Listen to the WND/Radio America interview with Bing West:

The rules only got worse from there. When he was commander of U.S. forces in Afghanistan, Gen. Stanley McChrystal further tied the hands of American forces by ordering they could not attack any compound unless they knew for a fact no civilians were present.

“You can’t be a squad leader as a four-star general,” West said. “The fact is, when we were getting fire from a compound, 99 times out of 100, we knew from being in that area that was where the Taliban were and where the people were not. And yet our orders were that we weren’t to return fire, and certainly we weren’t to use artillery or air.”

West said these rules constantly put U.S. forces in a defensive posture, but the red tape didn’t stop there. In “One Million Steps,” he reveals that each battalion had an attorney on staff. Insider: were required to call into battalion headquarters and get legal permission before artillery and air power were authorized.

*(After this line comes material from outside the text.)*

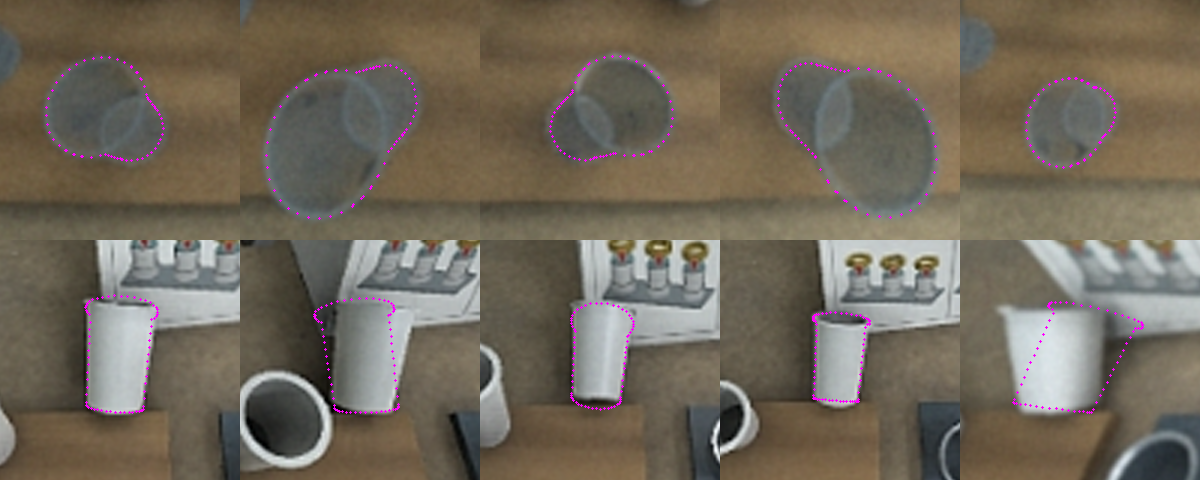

“Sometimes you would call for air … honestly, I had this happening. You’d end up in this debate between the sergeant who’s standing next to you on the phone and the lawyer who’s back at the battalion and the air officer who’s back there and the pilots in the air. You’d all be talking back and forth about, ‘Well, are you really taking enough fire that I can really bomb? Are you really sure [no civilians are] there.’ All of this was done with the best of intentions, but we went entirely too far,” West said.

How did the U.S. military end up tying its own hands? West said part of it came from leaders asking troops to do things those commanders had never done.

“It’s the civilians and the generals having a wrong-headed view of war. Most of our generals have never been at war. Most of them were colonels or generals when the war began. They have never fired at anybody in anger,” said West, who noted President Bush had good intentions but set the stage for great frustration in Afghanistan.

“President Bush started it by basically saying we owe liberty to these people. What? I didn’t understand this, and I fundamentally opposed what we were doing when I was out there. We said we could go to these Iraqis and Afghans who are Muslims and say, ‘We’re form the West, and we’re here to show you there’s a better way of doing things,’ and they would become democrats, and we would build their nations for them. That was injudicious. As a result, we’ve reaped a bad harvest,” he said.

West, who is a Vietnam veteran, said the approach in Afghanistan should have been much simpler.

“If you’re going to fight people because they’re your enemy and they’ve killed you, go over and kill those who have killed you and stop right there. Don’t go any farther. Now we’ve reaped the whirlwind and we’re back into Iraq because we left it too early after we did all this. Now we’re back to fighting these guys again,” he said.

With respect to the big picture, West said Obama and his team obviously haven’t thought about the long-term goals in fighting ISIS.

“We haven’t figured out the political end game. We go in and we destroy Islamists. Who are we going to destroy them with? We’re going to destroy them with the Sunni tribes. Why are we doing this? Because the Baghdad government is Shiite and aligned with Iran and they were oppressing the Iraqi Sunnis when we left. So what are these Iraqi Sunnis going to do when they retake their country?” asked West.

“If you listen to President Obama, he’s going to tell you that this is reuniting Iraq under the Shiite government in Baghdad. No it’s not,” he said. “I’ll bet you if we have this conversation two years from now and the Islamists have been driven out, that the Sunnis announce they’re going to have their own state. I don’t think we’ve thought through where we’re going in this war.”